Bijzondere vaartechnieken

  • Stilliggen
    • De zeiler kan de boot naar aan de wind sturen en de zeilen te vieren om de boot tot
      stilstand te brengen. De zeiler kan de boot enige tijd op zijn plek houden met gebruik
      van de zeilen en het roer.
  • Deinzen
    • De zeiler kan zelfstandig in de deins komen en minimaal 5 bootlengtes deinzen en
      vervolgens over een vooraf gekozen boeg verder zeilen.

Theorie

  • Onderdelen
    • De zeiler kent alle onderdelen van de boot en weet wat de functie daarvan is.
  • Vaartermen
    • De zeiler kan alle koersen benoemen en weet wat overstag, gijpen, oploeven, afvallen,
      stuurboord, bakboord, loef, lij, opkruisen, bovenlangs, onderlangs, deizen, dwarspeiling,
      killen, verhalen, verlijeren, volvallen, bijliggen en planeren is. Daarnaast kan de zeiler
      onderscheid maken tussen hogerwal, langswal en lagerwal.
  • Knopen en lijnen
    • De zeiler kan de achtknoop, platte knoop, paalsteek, mastworp en (dubbele) slipsteek.
      Daarnaast kan de zeiler een kikker beleggen en een lijn opschieten.
  • Gedragsregels
    • De zeiler kent de regels omtrent rekening houden met anderen op het water en met de
      omgeving.
  • Reglementen
    • De zeiler kent alle voorrangsregels waaronder de regels voor engtes en motorboten.
      Daarnaast kent de zeiler de regels omtrent verlichting, borden en geluidssignalen.
  • Veiligheid
    • De zeiler weet waarom het dragen van een zwemvest en de juiste kleding belangrijk is
      en kent de belangrijkste risico’s op het water.

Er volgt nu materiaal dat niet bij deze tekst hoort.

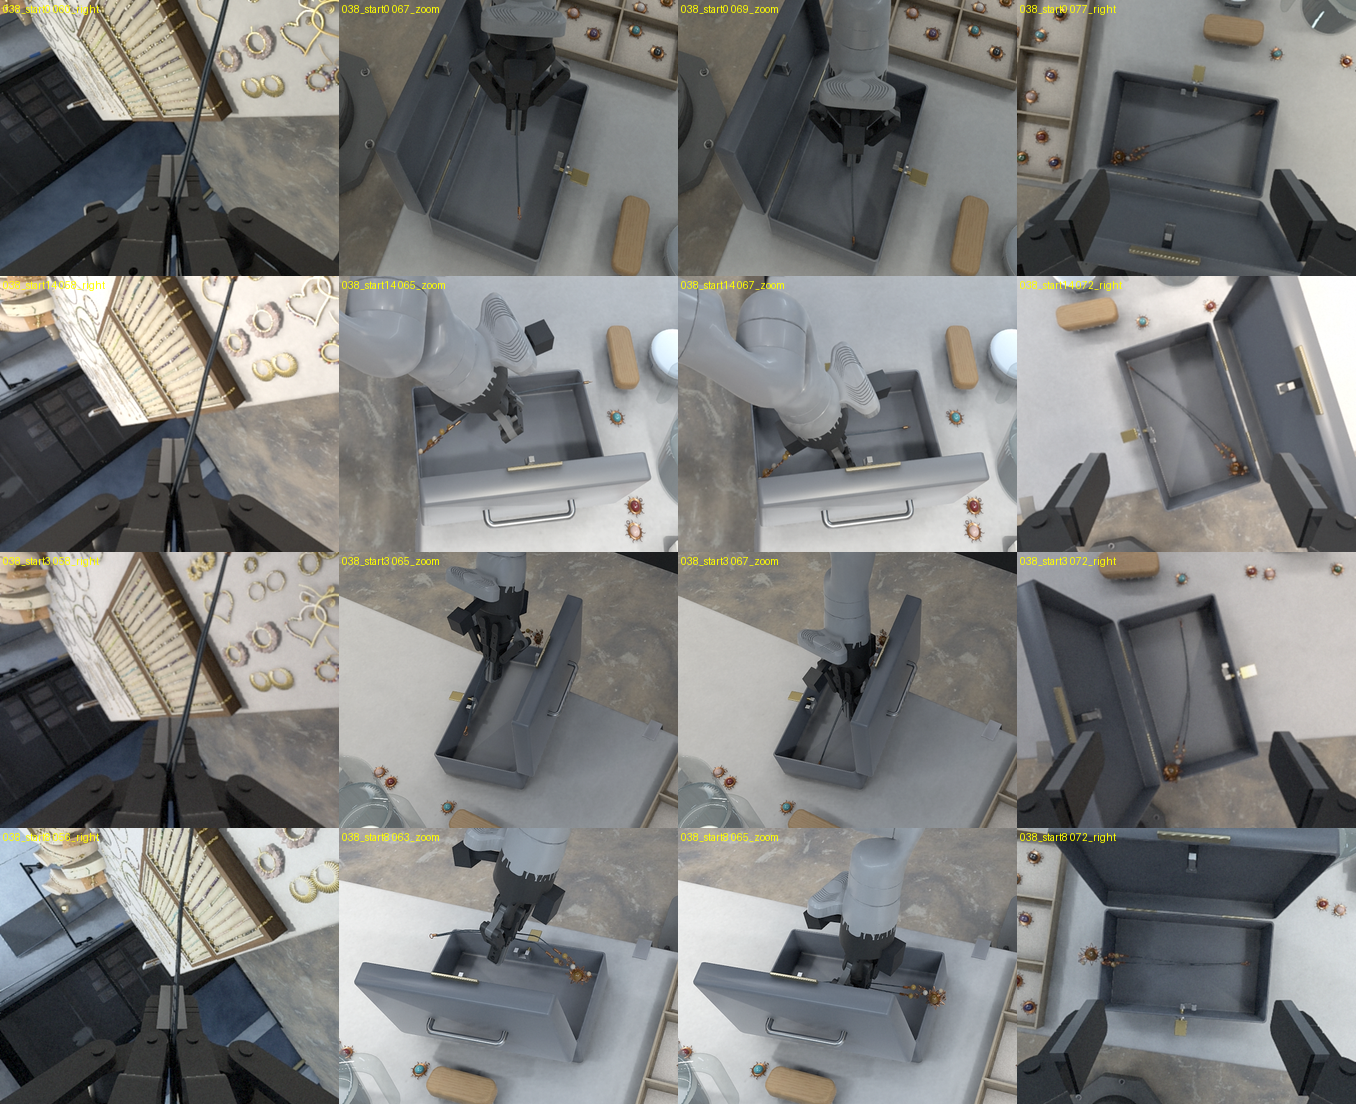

Daarnaast kent de zeiler de risico’s van
      andere schepen.
  • Meteorologie
    • De zeiler kan het weerbericht interpreteren met betrekking tot de veiligheid van de boot
      en bemanning en tijdig voortekenen van omslaand weer herkennen.
  • Krachten op het schip
    • De zeiler begrijpt de voorstuwende en hellende kracht van de wind op de zeilen en de
      driftbeperkende kracht van kiel en roer. De zeiler begrijpt welk effect de zeilstand en
      het verplaatsen van gewicht heeft op het sturen van de boot.
      De zeiler weet waarom een boot kan oploeven in een windvlaag en begrijpt het principe
      van de lange en korte slag. De zeiler weet waarom je het zeil aan kunt trekken bij het
      versnellen van de boot.
      De zeiler kent de verschillende stabiliteitstypes van verschillende bootsoorten en begrijpt
      waarom het oprichtend koppel kan worden beïnvloed met gewicht.

Ankeren

  • Ankeren
    • De zeiler kan zelfstandig een plan maken om voor anker te gaan en het anker op te halen.
      De zeiler kan dit zelfstandig uitvoeren.

Keuze modules

Trapese varen

  • Trapese varen
    • De bemanning gebruikt de trapeze op een gestrekte koers. Het lukt de bemanning om
      vlot in trapeze te gaan staan en weer terug in de boot te komen zonder teveel onrust
      in de boot te veroorzaken. De stuurman draagt bij aan het “in de trapeze gaan” van de
      bemanning door voldoende druk op te bouwen in het grootzeil. De stuurman is in staat
      de bemanning in de trapeze te houden door de druk in het grootzeil te regelen.

Varen met spinaker

  • Varen met spinaker
    • De zeiler kan zelfstandig de spinnaker aanslaan, hijsen en bedienen op ruime windse
      koersen.

Bomen

  • Bomen
    • De zeiler kan sturend bomen zonder het roer te gebruiken.

Bruggen

  • Bruggen
    • De zeiler kan een plan maken om een vaste brug, zonder aan te leggen, varend te nemen
      en dit uitvoeren.

Buitenboordmotor

  • Buitenboordmotor
    • De zeiler kan de motor, starten, stoppen en kan met roer en buitenboordmotor sturen.

Wedstrijdzeilen

  • Wedstrijdzeilen
    • De zeiler is bekend met de procedures van wedstrijdzeilen en is in staat zelfstandig veilig
      een parcours te voltooien.
  • Starten
    • De zeiler kan zelfstandig tot het startsignaal achter de startlijn blijven en ontwijkt andere
      boten. De zeiler start kort na het startsignaal. De zeiler kan tijdens de startprocedure
      een plek kiezen die voordeel oplevert tijdens de wedstrijd.
  • Boeironden
    • De zeiler kan zelfstandig een boei ronden waarbij en de boot snelheid behoudt tijdens
      de ronding. De zeiler kan zelfstandig een route plannen en varen, waarbij het upwindrak
      kort gehouden wordt.
  • Tactieken
    • De zeiler kan zich positioneren ten opzichte van andere boten door rekening te houden
      met de vaarregels en kan het plan hier tijdens de wedstrijd veilig op aanpassen.

Theorie extra

  • Wedstrijdzeilen
    • De zeiler kent de startprocedure met bijbehorende vlaggen en kent de eigenschappen
      van de te varen wedstrijdbaan. De zeiler kent de verschillende scenario’s die zich voor
      kunnen doen tijdens een wedstrijd, zoals windluwtes, vuile wind, positionering bij de
      start en de manieren van starten. De zeiler kent verschillende soorten type wedstrijden.